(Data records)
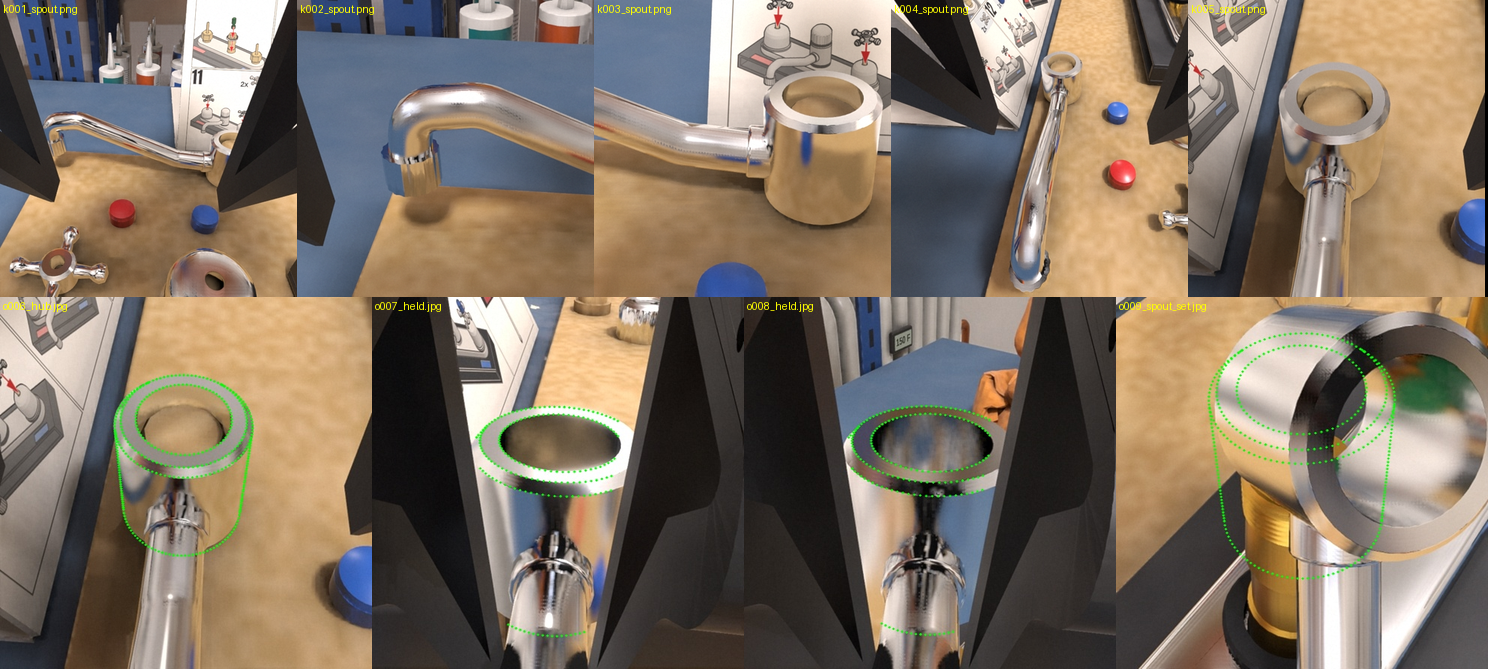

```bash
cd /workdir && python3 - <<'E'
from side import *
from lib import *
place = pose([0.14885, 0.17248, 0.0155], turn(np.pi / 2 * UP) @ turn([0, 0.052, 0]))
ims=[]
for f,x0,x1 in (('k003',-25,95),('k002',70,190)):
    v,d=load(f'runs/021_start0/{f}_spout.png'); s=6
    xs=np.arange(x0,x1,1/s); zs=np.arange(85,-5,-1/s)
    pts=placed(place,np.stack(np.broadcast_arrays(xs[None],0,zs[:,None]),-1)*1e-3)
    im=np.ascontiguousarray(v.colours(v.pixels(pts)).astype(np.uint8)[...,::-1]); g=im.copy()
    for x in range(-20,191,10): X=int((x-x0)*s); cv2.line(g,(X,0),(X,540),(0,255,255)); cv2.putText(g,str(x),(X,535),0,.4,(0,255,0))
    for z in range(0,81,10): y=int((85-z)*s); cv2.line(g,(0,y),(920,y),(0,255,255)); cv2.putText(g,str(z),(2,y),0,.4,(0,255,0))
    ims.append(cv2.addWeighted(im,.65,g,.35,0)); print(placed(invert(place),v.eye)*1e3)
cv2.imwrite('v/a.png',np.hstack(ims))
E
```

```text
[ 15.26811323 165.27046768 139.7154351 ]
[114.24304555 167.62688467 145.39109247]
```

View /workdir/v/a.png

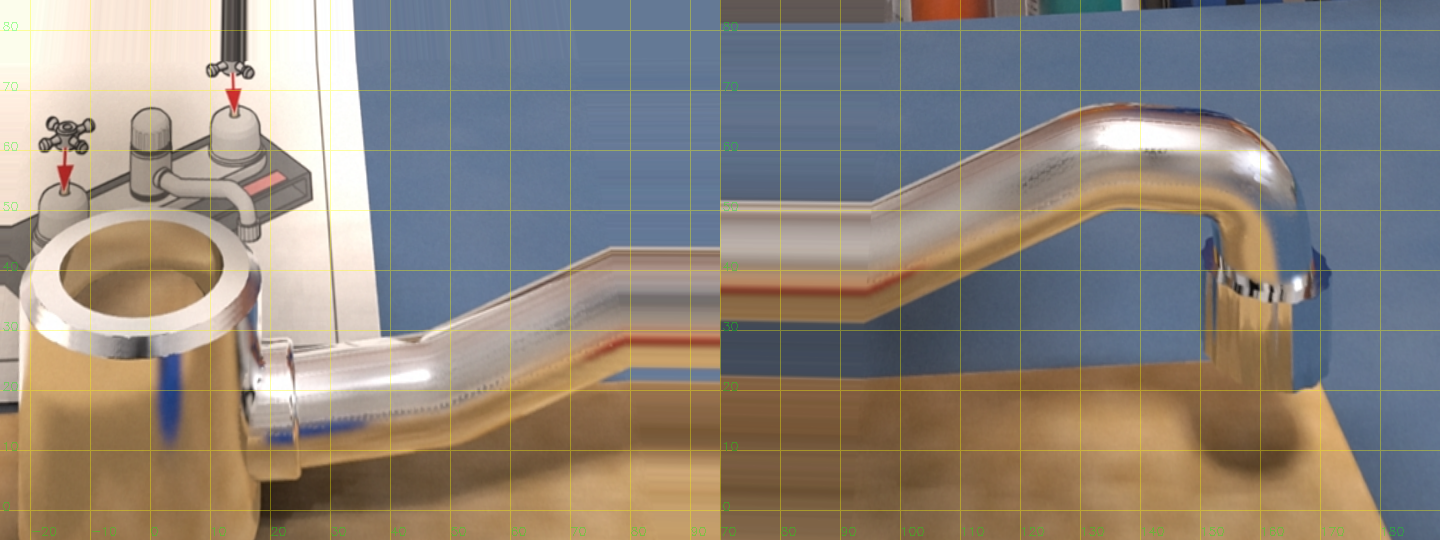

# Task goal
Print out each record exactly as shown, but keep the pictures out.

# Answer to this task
```bash
cd /workdir && python3 - <<'E'
from side import *
from lib import *
place = pose([0.14885, 0.17248, 0.0155], turn(np.pi / 2 * UP) @ turn([0, 0.052, 0]))
ims=[]
for f,x0,x1 in (('k003',-25,95),('k002',70,190)):
    v,d=load(f'runs/021_start0/{f}_spout.png'); s=6
    xs=np.arange(x0,x1,1/s); zs=np.arange(85,-5,-1/s)
    pts=placed(place,np.stack(np.broadcast_arrays(xs[None],0,zs[:,None]),-1)*1e-3)
    im=np.ascontiguousarray(v.colours(v.pixels(pts)).astype(np.uint8)[...,::-1]); g=im.copy()
    for x in range(-20,191,10): X=int((x-x0)*s); cv2.line(g,(X,0),(X,540),(0,255,255)); cv2.putText(g,str(x),(X,535),0,.4,(0,255,0))
    for z in range(0,81,10): y=int((85-z)*s); cv2.line(g,(0,y),(920,y),(0,255,255)); cv2.putText(g,str(z),(2,y),0,.4,(0,255,0))
    ims.append(cv2.addWeighted(im,.65,g,.35,0)); print(placed(invert(place),v.eye)*1e3)
cv2.imwrite('v/a.png',np.hstack(ims))
E
```

```text
[ 15.26811323 165.27046768 139.7154351 ]
[114.24304555 167.62688467 145.39109247]
```

View /workdir/v/a.png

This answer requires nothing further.